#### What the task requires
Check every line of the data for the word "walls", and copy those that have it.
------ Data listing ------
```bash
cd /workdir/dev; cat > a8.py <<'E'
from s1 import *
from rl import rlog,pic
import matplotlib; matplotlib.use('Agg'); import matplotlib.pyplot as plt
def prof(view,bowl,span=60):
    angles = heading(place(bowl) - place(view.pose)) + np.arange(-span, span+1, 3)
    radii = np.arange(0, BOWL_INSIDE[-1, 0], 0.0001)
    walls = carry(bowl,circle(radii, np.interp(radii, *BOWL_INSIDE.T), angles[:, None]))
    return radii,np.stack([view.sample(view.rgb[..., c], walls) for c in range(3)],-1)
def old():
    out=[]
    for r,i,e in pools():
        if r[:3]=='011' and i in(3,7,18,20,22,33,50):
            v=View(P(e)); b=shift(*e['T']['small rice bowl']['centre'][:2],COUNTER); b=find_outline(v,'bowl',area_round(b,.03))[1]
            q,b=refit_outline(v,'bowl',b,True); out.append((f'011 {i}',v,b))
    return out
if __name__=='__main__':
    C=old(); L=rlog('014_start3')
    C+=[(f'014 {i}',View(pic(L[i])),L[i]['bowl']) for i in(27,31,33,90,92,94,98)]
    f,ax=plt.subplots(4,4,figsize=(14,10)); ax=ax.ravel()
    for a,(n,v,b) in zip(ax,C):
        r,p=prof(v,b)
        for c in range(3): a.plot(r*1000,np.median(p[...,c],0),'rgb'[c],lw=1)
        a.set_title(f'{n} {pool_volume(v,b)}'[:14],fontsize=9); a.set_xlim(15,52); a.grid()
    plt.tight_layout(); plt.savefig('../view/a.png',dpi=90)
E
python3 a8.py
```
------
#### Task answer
    walls = carry(bowl,circle(radii, np.interp(radii, *BOWL_INSIDE.T), angles[:, None]))
    return radii,np.stack([view.sample(view.rgb[..., c], walls) for c in range(3)],-1)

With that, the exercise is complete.